Aerial View of air rights development, historic station and train shed as seen from the east with a view looking down H Street. Image courtesy of Akridge/SBA.

BigMediaMatt has a good tick-tock about The Logic Behind The $7 Billion Washington Union Station Renovation Proposal prepared by Parsons Brinckerhoff | HOK (Union Station Master Plan Executive Summary):

The plan comes essentially from the conjunction of two separate issues. One is that way back in 2002, Akridge paid a considerable amount of money for the right to build a platform over a lot of these Union Station tracks. Atop the platform will sit a bunch of buildings, as well as a reconnection of the currently disrupted street grid. That will include a renovation of the existing H Street Bridge, which is currently quite old and in need of some form of replacement.

The money for all this work is separate from the Master Plan proposal and would all come from Akridge. But once this is done, it will become practically impossible to ever move the Union Station tracks.
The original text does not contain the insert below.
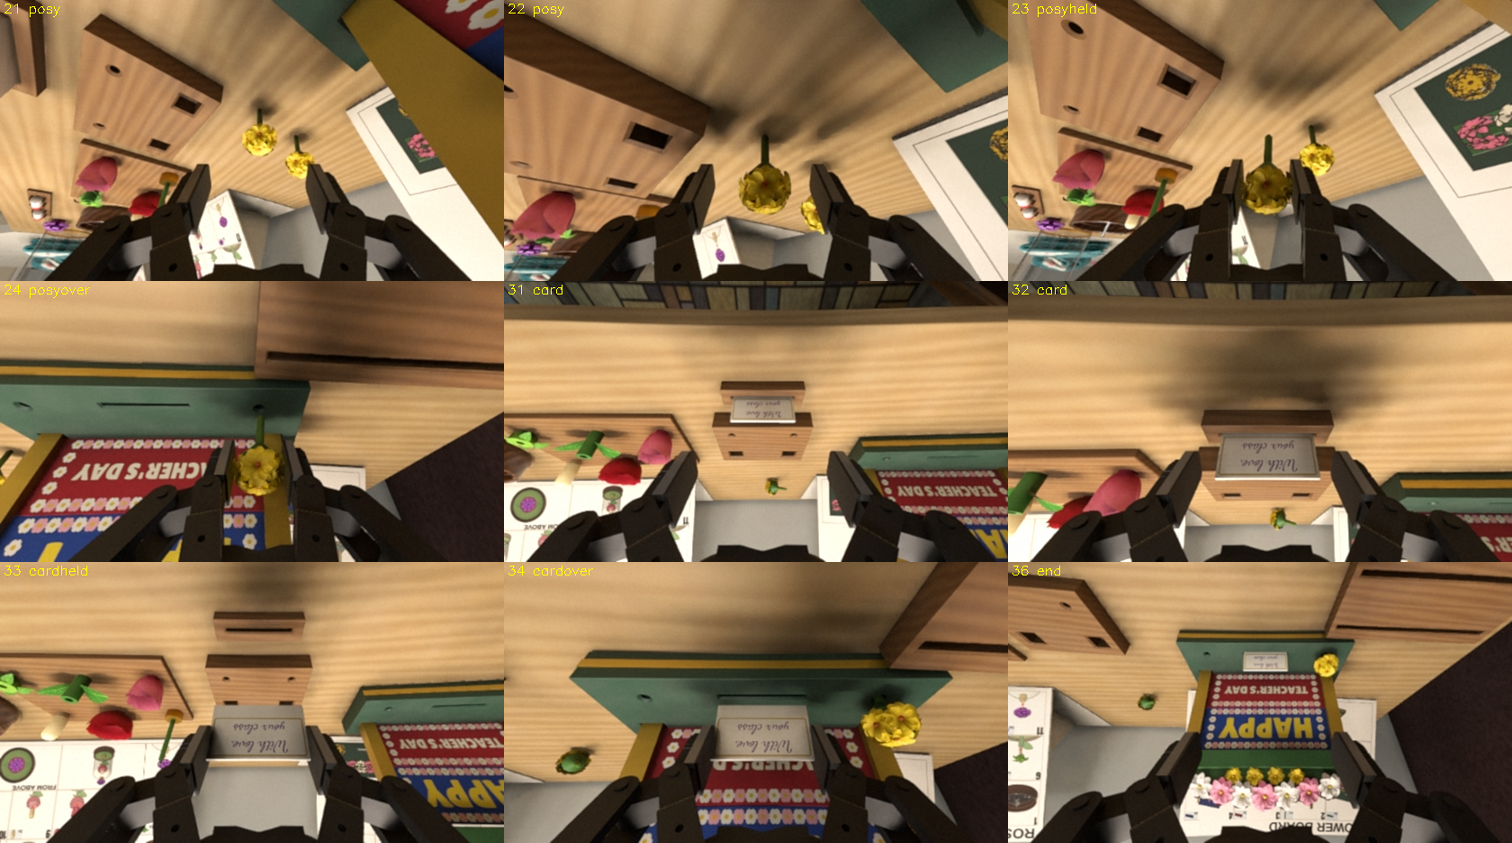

Amtrak/MARC/VRE’s contention, however, is that moving the tracks would be highly desirable. Why? Because they want to make the platforms wider. Why do they want to do that? For starters, they say the existing 18 foot platforms aren’t compliant with Americans with Disabilities Act and National Fire Protection Association guidelines for safety. New train stations are normally constructed with platforms in the 25-30 foot width range. The practical transportation capacity issue here is that the current platforms are allegedly too narrow to let passengers be getting on/off of the tracks on both sides of the platform simultaneously. Wider platforms allow for simultaneous boarding allow for greater capacity.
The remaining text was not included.